Wednesday, January 31, 2007

i am ...famous???? WHATEVER!

so this morning we were sitting in a session, at CMA as we do most wed mornings....(doing a beth moore study) and the speaker gets up. she is talking about the peace corp. in russian lands. and says, "speaking of russian, i want you to meet my friend heather" so we are all looking around... "heather are you here? heather w...?"
what?! i am thinking... me???
i raise my hand.
"oh there you are! remember when i tried to impress you all with my russian.. well, heather here is fluent in russian, and have you seen the article in the newspaper about her and her husband?....yadah yadah "
1- i am dying laughing...cuz i am soo NOT fluent! i can order french fries, buy black hats, red pencils. rattle off pleasantries... but i have forgotten most of it, except when i dream. weird russian phrases pop up then ???weird i know! but i am weird.
2- the article only talks about shmuli not me. and it was back near chistmas. it was a pretty awesome piece. you never know what is going to be written up! i was actually surprised.
our big confrence with both the jews and the arabs is causing alot of stir in this redneck area in which i live. so i am cautious. actually, i get suspicious when people start to talk to me til i know they are safe. mostly it has been really positive!
why am i surprised? when i was in israel, the biggest issues about being a jew that i was on the receiving end of was from the christians, not the arabs. which is pretty sad...especially since i am a believer.
so i sat there, totally embarassed, giggling -cuz that is just what we do.
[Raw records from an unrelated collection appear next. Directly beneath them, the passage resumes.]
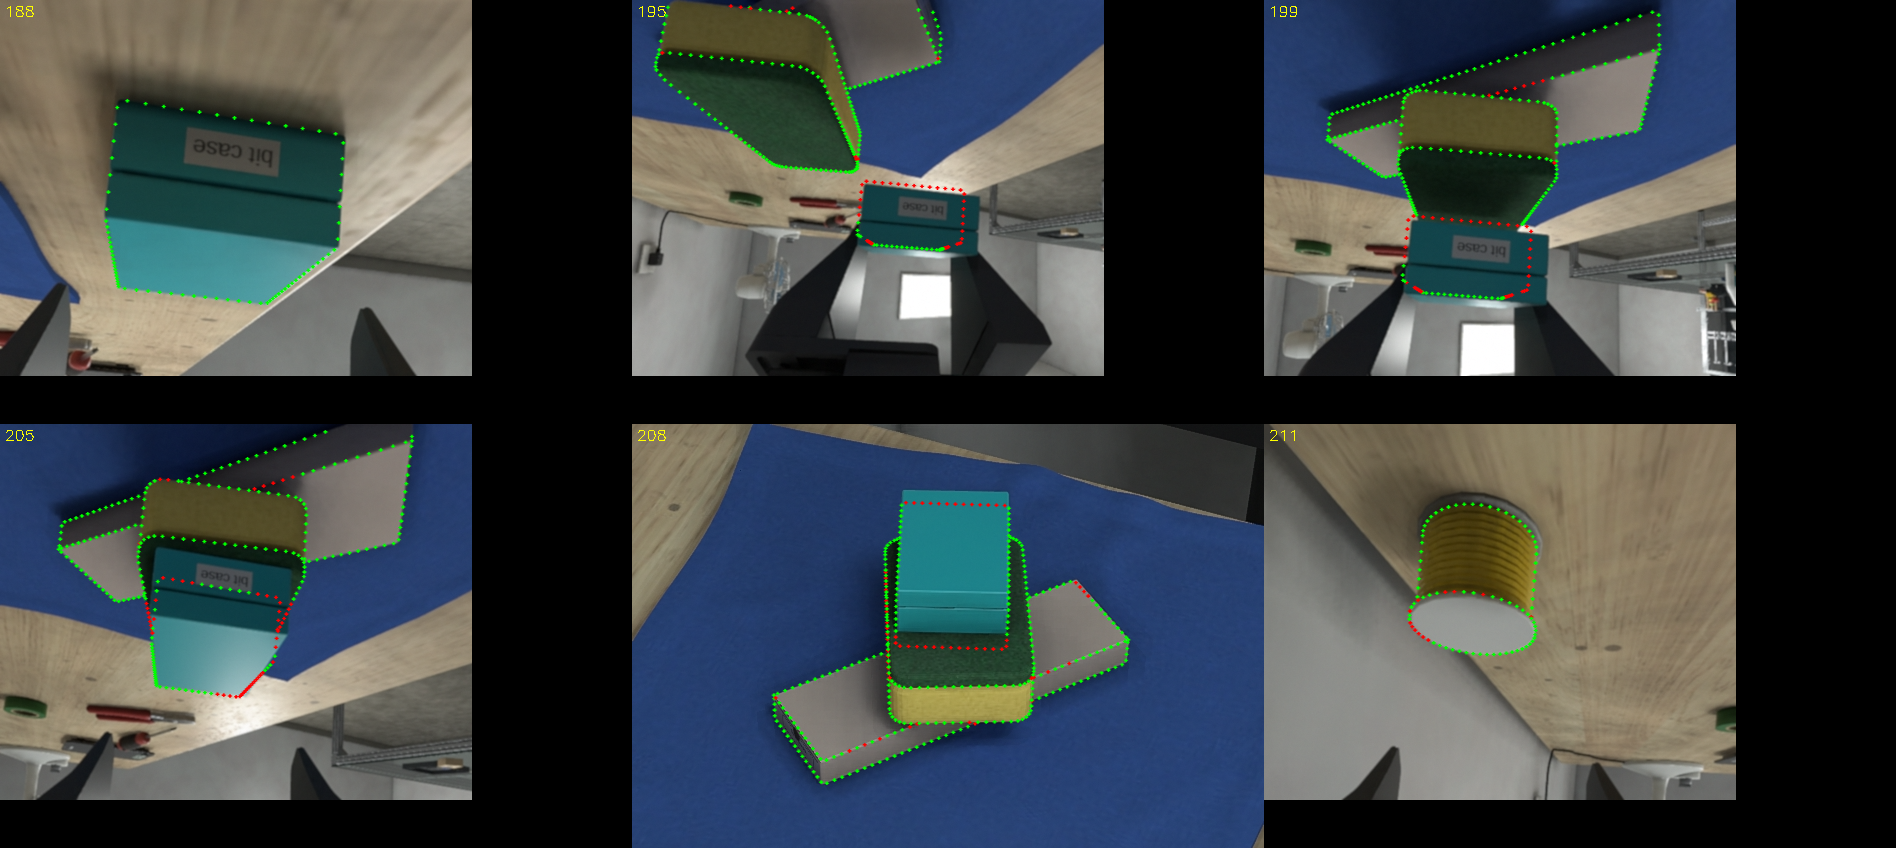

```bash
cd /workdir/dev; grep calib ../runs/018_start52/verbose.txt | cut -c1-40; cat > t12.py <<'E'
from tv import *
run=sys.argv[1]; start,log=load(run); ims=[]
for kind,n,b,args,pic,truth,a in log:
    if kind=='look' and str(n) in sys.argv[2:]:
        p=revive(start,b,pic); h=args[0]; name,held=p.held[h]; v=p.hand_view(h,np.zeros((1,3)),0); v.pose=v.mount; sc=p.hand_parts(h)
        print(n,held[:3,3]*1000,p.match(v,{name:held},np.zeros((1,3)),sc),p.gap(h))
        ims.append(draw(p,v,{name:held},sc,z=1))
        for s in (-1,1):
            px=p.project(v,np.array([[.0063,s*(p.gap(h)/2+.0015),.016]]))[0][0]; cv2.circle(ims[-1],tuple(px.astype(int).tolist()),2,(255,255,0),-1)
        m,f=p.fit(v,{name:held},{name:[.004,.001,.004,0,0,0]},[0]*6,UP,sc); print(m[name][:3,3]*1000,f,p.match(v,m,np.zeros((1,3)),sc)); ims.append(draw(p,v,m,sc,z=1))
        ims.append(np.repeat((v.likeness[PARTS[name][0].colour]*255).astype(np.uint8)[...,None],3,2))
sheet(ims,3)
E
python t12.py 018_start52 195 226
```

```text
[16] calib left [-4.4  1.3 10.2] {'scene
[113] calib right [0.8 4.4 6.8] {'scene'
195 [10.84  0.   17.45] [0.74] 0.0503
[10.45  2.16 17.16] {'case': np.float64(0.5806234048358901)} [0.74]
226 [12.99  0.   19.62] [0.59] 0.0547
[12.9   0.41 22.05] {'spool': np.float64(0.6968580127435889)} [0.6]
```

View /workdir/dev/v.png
Crazy Aunt Purl inappropriately hugs, in my family we laugh at really bad times like oh, EMERGENCY ROOM visits. yep, i sit there giggling...
I am shocked that she remembered me, and waiting for the reactions of those around me. my mom, is laughing..cuz like i said, we laugh.
and i am trying not to see who is looking at me. i want to hide.
why do i do that?
why do i let this fear of what men think creep in?
it is so crazy. cuz like the ever wise Hoho says, to those who gripe at him . "i am sorry, somewhere i must have given you the impression that i was doing this for you!" I do what i do, am what i am ( to quote popeye) not for people. but for G-d. i want to trust more. not in people. cuz we kinda suck, but in G-d. i can trust what He is doing in someone even if i dont really like that person. i want to trust Him more. Believe Him more.

so that was my weird day.
tomorrow i get to spin with the girls! whoohoo! so!!!! excited!
i will try to remember my camera!

1 comment:

bubbebobbie said...

Oh My Sweet Girl, there was an article about you and Latkes, remember? And Famous...you are on your way to legendary! After all your kids are always in the paper. It is about time it was your DH's turn. And you do know the most important of phrases in Russian' I mean you never know when a red pencil stands between you and destiny!